What do we often encounter when we make trades?
  WikiFX 2023-05-08 10:58:54
Description:In forex trading, we must know how to avoid the problems caused by the slip point: in fact, the slip point problem can not really avoid it, because it is impossible to predict the range of the slip point, in the real market, we cannot predict the next pri

There have always been some problems with people's views on the foreign exchange slip point, some people pay too much attention to it, some people don't pay attention to it, and some people don't even know it. It is important for forex traders to understand the correct concept of forex slip point.


What is a slip point?


Cause of slippage


Characteristics of sliding points


Several cases of positive slip point:


What should I do about slippage


What is a slip point?


Slip point refers to the phenomenon that there is a big difference between the specified trading price issued by the customer and the actual transaction price when trading. Every trader will encounter slip point problem whether it is trading stocks, foreign exchange or futures.

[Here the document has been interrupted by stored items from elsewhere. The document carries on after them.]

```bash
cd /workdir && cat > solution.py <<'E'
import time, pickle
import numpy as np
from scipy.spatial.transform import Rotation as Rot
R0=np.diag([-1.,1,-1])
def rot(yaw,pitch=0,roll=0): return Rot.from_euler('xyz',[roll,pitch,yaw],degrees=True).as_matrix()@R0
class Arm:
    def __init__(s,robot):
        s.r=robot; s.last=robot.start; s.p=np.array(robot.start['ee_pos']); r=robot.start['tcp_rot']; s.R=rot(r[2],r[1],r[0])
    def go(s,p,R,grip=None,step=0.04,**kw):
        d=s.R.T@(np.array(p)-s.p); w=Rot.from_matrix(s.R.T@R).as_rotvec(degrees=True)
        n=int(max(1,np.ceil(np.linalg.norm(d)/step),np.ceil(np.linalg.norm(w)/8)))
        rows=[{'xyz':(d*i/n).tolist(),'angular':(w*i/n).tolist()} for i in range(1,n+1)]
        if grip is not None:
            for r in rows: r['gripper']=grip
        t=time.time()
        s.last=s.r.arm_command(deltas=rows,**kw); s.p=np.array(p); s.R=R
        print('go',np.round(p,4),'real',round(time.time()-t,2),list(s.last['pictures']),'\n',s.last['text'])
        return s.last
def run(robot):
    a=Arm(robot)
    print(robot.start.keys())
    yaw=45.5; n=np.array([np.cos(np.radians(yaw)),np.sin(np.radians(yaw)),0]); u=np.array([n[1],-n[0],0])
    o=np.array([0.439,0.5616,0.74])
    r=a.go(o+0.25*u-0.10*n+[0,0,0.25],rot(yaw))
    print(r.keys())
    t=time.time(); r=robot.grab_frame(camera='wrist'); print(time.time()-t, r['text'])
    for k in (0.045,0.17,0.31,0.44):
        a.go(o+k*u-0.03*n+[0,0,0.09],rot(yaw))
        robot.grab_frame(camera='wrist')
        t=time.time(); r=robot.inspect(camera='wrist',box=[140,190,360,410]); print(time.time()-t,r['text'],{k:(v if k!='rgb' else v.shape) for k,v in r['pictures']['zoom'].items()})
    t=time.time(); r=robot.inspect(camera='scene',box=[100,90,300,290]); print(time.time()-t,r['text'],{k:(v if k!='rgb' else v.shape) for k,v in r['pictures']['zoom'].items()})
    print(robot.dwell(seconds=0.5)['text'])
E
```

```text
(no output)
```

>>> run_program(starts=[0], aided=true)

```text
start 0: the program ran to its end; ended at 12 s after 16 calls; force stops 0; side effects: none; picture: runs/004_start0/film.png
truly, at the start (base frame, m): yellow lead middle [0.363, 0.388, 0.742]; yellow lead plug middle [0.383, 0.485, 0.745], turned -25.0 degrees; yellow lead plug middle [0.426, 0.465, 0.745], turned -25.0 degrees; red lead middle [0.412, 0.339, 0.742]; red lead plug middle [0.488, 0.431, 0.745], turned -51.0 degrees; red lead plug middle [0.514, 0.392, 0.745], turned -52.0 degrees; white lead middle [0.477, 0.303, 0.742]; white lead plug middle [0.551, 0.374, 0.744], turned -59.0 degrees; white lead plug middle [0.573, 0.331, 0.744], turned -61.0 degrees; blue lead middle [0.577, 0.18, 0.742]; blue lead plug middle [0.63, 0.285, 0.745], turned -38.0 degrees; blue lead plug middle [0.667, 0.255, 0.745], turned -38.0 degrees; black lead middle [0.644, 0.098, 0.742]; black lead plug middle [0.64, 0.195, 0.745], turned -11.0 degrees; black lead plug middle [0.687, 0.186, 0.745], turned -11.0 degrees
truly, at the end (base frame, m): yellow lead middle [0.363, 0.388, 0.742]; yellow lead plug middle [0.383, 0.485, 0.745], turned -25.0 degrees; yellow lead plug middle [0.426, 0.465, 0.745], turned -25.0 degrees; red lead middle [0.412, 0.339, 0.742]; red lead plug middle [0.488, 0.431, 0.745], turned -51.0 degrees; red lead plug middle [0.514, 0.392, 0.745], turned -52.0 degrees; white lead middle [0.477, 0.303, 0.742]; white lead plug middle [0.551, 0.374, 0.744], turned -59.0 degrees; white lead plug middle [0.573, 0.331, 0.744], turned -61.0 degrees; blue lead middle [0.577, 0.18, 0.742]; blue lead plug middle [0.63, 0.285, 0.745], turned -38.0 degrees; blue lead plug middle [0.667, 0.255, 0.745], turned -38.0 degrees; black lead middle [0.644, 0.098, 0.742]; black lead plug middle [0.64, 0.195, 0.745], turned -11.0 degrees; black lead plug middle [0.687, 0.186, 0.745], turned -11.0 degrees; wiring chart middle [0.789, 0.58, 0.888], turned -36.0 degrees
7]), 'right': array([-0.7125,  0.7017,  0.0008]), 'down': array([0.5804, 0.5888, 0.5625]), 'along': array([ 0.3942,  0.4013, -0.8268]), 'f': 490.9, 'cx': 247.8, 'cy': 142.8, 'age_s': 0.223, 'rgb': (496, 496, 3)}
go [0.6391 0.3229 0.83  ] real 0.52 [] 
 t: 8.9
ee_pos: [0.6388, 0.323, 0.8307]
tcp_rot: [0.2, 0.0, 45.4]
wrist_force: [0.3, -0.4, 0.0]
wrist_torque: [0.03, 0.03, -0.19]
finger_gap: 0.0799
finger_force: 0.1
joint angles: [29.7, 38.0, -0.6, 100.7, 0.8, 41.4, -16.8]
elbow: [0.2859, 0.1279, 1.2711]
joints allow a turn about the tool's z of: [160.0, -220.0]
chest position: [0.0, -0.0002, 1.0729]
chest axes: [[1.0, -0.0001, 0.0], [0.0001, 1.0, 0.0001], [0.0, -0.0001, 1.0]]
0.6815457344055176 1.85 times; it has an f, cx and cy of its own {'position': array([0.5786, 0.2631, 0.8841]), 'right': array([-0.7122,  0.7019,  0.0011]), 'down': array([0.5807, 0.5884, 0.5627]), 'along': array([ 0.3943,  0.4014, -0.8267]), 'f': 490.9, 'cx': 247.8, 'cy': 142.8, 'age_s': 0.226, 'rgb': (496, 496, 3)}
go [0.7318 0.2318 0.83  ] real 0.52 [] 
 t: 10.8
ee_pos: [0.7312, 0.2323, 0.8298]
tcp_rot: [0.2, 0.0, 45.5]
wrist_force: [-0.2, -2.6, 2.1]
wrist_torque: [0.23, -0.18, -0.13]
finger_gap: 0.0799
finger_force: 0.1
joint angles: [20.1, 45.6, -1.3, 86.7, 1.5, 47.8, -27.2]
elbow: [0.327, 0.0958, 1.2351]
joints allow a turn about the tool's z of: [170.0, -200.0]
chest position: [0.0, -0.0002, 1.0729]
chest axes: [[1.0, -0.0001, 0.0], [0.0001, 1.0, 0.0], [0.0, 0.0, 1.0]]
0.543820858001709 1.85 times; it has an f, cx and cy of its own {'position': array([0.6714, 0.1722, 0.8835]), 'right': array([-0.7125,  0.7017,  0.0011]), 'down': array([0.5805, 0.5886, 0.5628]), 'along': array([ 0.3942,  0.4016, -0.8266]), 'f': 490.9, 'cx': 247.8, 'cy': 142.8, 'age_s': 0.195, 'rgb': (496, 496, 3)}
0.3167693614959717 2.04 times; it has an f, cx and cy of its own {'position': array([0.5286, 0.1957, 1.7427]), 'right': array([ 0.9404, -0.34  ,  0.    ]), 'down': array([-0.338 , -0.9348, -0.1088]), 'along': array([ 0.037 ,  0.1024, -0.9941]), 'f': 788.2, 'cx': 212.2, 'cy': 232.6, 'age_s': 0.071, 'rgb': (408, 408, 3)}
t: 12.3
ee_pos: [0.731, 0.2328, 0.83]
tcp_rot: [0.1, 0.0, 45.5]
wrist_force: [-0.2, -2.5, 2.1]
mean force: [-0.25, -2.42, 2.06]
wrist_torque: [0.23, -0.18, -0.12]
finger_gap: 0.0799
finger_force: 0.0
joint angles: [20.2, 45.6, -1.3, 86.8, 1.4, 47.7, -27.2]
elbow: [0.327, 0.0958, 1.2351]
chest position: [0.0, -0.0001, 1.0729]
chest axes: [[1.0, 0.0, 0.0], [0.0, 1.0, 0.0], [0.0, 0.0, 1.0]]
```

We can assume that, for example, the quoted price of EUR to USD seen by the customer on the platform is 1.2000, and the trading volume accepted by the market at this price is 5 million USD. If the customer orders 6 million USD, what should we do? Of these, $5 million will be sold at 1.3000, and the remaining $1 million will be sold at the following price, which may be 1.2001 or higher.


Cause of slippage


1. Market quotation fault. In fact, it is not difficult to find that the above example is the slip point caused by the fault of the market quotation. Under normal circumstances, the market's quotation is continuous and liquidity is abundant. However, when the market fluctuates sharply or there is a large amount of direct entry and exit, there will be a price fault.


2. Network delay. In general, banks provide quotes to traders, traders provide quotes to clients, and the client's trading orders will reach the traders' servers and then be forwarded to the banking system and traded. In the transmission process, there is often a small delay. Although it is usually not detected, once there is a sharp fluctuation in the market, the server can not handle the delay, resulting in a slip point.


Characteristics of sliding points


1. Many liquidity providers become more cautious in times of volatility, such as non-farm markets. They may stop quoting or increase spreads, which is why many trading platforms restrict trading before and after the non-farm data.


2. In the forex market, the slip points encountered by traders on different trading platforms will also be different, mainly due to the different quotes of different liquidity providers. Remind everyone to pay special attention to this risk when the exchange rate fluctuates sharply such as the night of the non-farm.


3. Slippage is more likely to occur in light trading markets, because light trading is more likely to amplify market volatility, which in turn causes slippage to expand. Mainstream foreign exchange currency liquidity is more adequate, which helps effectively reduce the occurrence of slippage. If you trade forex during trading hours in London and New York, most currency pairs are very liquid and there are fewer slippage points.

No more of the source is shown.